Trzeba przyznać, że strona muzyczna jest największą zaletą warszawskiego spektaklu. Ściągnięty z Filharmonii Narodowej Kazimierz Kord, który ostatni raz pracował w murach Teatru Wielkiego prawie 30 lat temu, okazał się wspaniałym dyrygentem operowym. Z jaką życzliwością wznosił wzrok ku solistom na scenie, z jaką empatią współoddychał z nimi, jakże precyzyjnie dyktował zmiany pulsu, uważnie wydobywał niuanse dynamiczne i kolorystyczne, jakże subtelne piana wydobył z orkiestry! W dużym stopniu właśnie dzięki jego natychmiastowym korektom rytmu i głośności niedysponowany Paweł Wunder zdołał wykonać partię do końca. A trzeba przyznać, że katastrofa wisiała na włosku. Najwyraźniej dyrekcja nie przewidziała, że każdego wokalistę może dopaść choroba gardła i, mimo przygotowania podwójnej obsady, nie trzymała w pogotowiu drugiego odtwórcy roli Hermana (Krzysztof Bednarek). To, co usłyszeliśmy, było zaledwie zapowiedzią tego, jak zaśpiewa Wunder odzyskawszy pełnię możliwości głosowych. Ten, specjalizujący się w trudnym wokalnie i aktorsko, mocnym, forsownym repertuarze współczesnym (tytułowy Król Ubu, Herod w Salome), stworzył (na ile pozwalała mu krtań) sugestywną kreację "liszniego czełowieka" - posępnego, odpychającego, aspołecznego, sfrustrowanego odludka, bestii szukającej nocą swojej pięknej połowy. Wokalną antytezą Hermana był Jelecki w interpretacji Artura Rucińskiego, obdarzonego miękką, liryczną, słoneczną barwą głosu i giętką frazą. Doskonale wypadł Mikołaj Zalasiński (pamiętny Jochanaan w Salome) jako Tomski, malujący potężnym basem groźny portret psychologiczny Hrabiny.
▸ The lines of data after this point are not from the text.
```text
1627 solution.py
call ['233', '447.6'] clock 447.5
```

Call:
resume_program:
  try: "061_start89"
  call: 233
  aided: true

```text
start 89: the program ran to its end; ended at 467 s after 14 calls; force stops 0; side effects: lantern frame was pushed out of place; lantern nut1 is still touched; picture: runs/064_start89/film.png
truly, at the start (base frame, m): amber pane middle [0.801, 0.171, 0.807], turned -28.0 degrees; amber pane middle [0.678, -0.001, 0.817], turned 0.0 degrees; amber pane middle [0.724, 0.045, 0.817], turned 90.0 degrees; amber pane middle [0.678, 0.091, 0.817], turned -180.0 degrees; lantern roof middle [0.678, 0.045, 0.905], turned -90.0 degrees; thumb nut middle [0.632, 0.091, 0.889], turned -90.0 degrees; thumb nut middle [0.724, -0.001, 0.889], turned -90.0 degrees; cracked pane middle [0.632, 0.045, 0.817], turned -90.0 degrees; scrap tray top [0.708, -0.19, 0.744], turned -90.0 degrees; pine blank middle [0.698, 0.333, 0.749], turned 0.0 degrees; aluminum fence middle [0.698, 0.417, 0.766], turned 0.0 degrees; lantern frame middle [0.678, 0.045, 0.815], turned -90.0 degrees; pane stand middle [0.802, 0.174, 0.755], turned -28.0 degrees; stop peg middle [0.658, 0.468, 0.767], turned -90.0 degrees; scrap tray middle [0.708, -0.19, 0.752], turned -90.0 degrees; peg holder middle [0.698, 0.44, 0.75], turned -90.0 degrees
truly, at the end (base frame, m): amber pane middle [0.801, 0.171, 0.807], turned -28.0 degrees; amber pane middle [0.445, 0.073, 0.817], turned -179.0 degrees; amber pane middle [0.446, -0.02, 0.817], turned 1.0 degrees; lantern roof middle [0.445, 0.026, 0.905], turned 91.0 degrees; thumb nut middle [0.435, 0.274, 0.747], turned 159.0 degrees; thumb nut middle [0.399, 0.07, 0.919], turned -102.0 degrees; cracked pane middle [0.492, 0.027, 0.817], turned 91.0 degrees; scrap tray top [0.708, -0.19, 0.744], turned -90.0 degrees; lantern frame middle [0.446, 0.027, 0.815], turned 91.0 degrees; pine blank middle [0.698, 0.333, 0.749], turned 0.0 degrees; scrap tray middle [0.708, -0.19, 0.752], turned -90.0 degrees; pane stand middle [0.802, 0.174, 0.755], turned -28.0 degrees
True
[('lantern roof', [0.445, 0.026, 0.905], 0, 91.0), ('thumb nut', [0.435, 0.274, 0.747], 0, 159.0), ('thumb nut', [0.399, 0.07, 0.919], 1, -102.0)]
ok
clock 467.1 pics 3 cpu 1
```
Hrabina w wykonaniu Małgorzaty Walewskiej to dla mnie wielkie, pozytywne, zaskoczenie. Nie wierzyłam, że Walewska znajdzie jeszcze dość samozaparcia i pokory, aby zerwać z koszmarną manierą piosenkarską i wreszcie właściwie spożytkować swój talent. Nie była to Hrabina typu zniedołężniała roztyta ropucha, lecz kobieta boleśnie przeżywająca utraconą młodość, próbująca w atrakcyjnym opakowaniu rozpaczliwie ukryć przed światem rozpad ciała, słowem - "z tyłu liceum, z przodu muzeum". W scenie powrotu z balu i rozbierania do snu na kilkanaście minut wprost zahipnotyzowała widownię. Bezbłędnie zastosowała różne rodzaje emisji od parlanda po krzyk, różne odcienie barwy i zmienną dynamikę jako środek wyrażenia dramatu zdegradowanej fizyczności.

Obsadzenie Lady Biriucov, skądinąd znakomitej śpiewaczki-aktorki, w roli Lizy nie wydaje się najtrafniejszą decyzją. Jej silny, ciemny sopran nie pasował do profilu naiwnej, niewinnej dziewczyny. Brakowało zwłaszcza subtelności w górze skali, że o pianach nie wspomnę. Natomiast na listę sukcesów powinna wpisać zabawną partię Prilepy Katarzyna Trylnik.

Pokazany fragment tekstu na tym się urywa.